After being told for years that I was wasting my time, living as a ski bum, and taking on menial jobs, I was completelydiscouraged. But in hindsight, it is a choice which makes a lot of sense for many people. How many college graduates have you met, who have attained a bachelors degree, had good grades, and are unemployed? Resorts have lots of work available, are pleasant places to be, and you meet lots of people. I didn't get to ski as much as many of the permanent residents in the area. I couldn't afford a season pass. Sometimes, I would work half a day for the resort, usually as a gatekeeper for amateur racing events, and spend the afternoon skiing. More often, I would go cross country skiing. The trails that led off into the wilderness in every direction during the wintertime became cross country excursions, creating completely new vistas on the forests which I frequently jogged during the summer. But there were no social services for the workforce in Ketchum and Sun Valley. For one thing, there wasn't one psychiatrist, and probably not a single psychologist, in the entire area. Not that there weren't any crazy people around. Rich or poor, half the people who live there are nuts. I want to tell you their stories, but, another time. Nowadays, you hear conservatives deriding the "entitlements" of Social Security and Medicare. Those same people all have private chalets there. They arrive in Lear jets, and drive special Chevy Suburbans outfitted with ski rack on the side, so their help can drop them off right at the lift. When I collected workman's comp, I did it to pay the chiropractor. I got well. But my erstwhile employers insurance was increased, and he shut down the whole job, for another year. They finally ran him out of town, for spending too many years with the same construction project. But I learned that if I wasn't permanently disabled, I would be called a fraud for making a claim there. I could do thirty pullups. I could ride a bicycle one hundred miles in one day. I jogged fifty miles a week. I must have been faking it.

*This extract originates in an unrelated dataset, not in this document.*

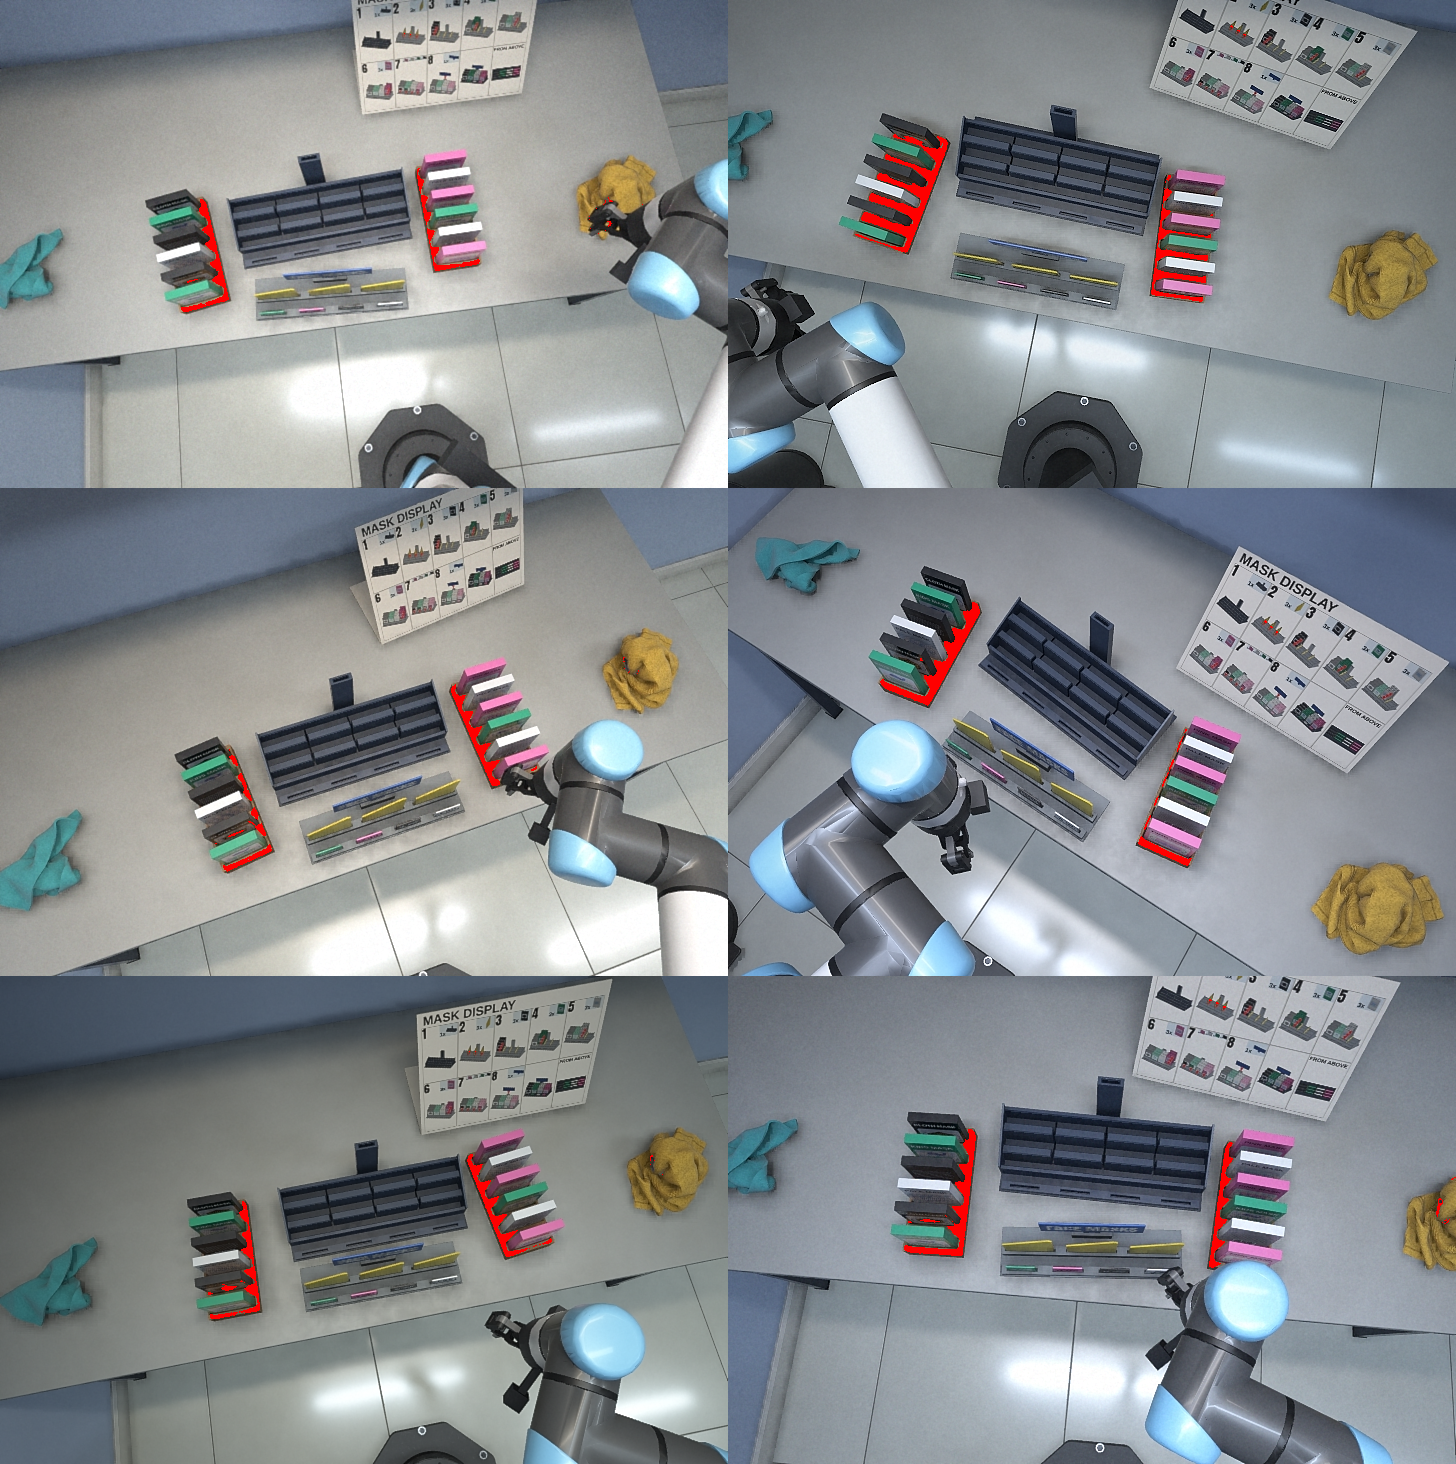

We moved to Santa Clara, California, where I immediately started working as a carpenter. I learned to commute, and to locate job sites anywhere in the area and get to work on time. Two hours, every day, on the road. Eight hours of work. Once a week, six hundred dollars. Life was good. I bought a camper shell, back in Idaho, which kept all my tools safe. I bought it from a neighbor, who had divorced her husband, and he wasn't paying any child support. It wasn't really hers, I later learned, but she had to make rent. We had neighbors in our new apartment complex in California that had small children, like ours. The mother was extremely fatigued one day, and locked the doors and took a nap. Her children, three small boys, had learned how to open the window on their bedroom and climb out to play in the yard. The youngest one, Edward, went to the parking enclosure, and entered my pickup from the rear. He climbed over the toolbox, wet his pants there, and then opened the window and climbed into the cab, where he pretended to drive, and finally summoned someone when he honked the horn repeatedly. I needed a lot of tools. I went to a finance company, who persuaded me to borrow much more than I requested. I was able to buy nail guns, a new table saw, a huge chop saw. I paid off the loan easily. The pickup started having problems. Backing up a driveway, something happened to the transmission. I paid nine hundred dollars for a shop to replace it with a reconditioned tranny. This also was not a hardship. I had a worse problem with the smog check. This Ford was not made to be sold in California. The machine used to tune it up used a gas which was injected into the carburetor during the calibration processess. I removed the carburetor from the engine, disassembled it completely, and cleaned the parts in a noxious liquid on the balcony of my apartment. I replaced the linkage with a kit a bought in the automobile store. I was able to pass the smog test, but it made the truck guzzle more gas, not less.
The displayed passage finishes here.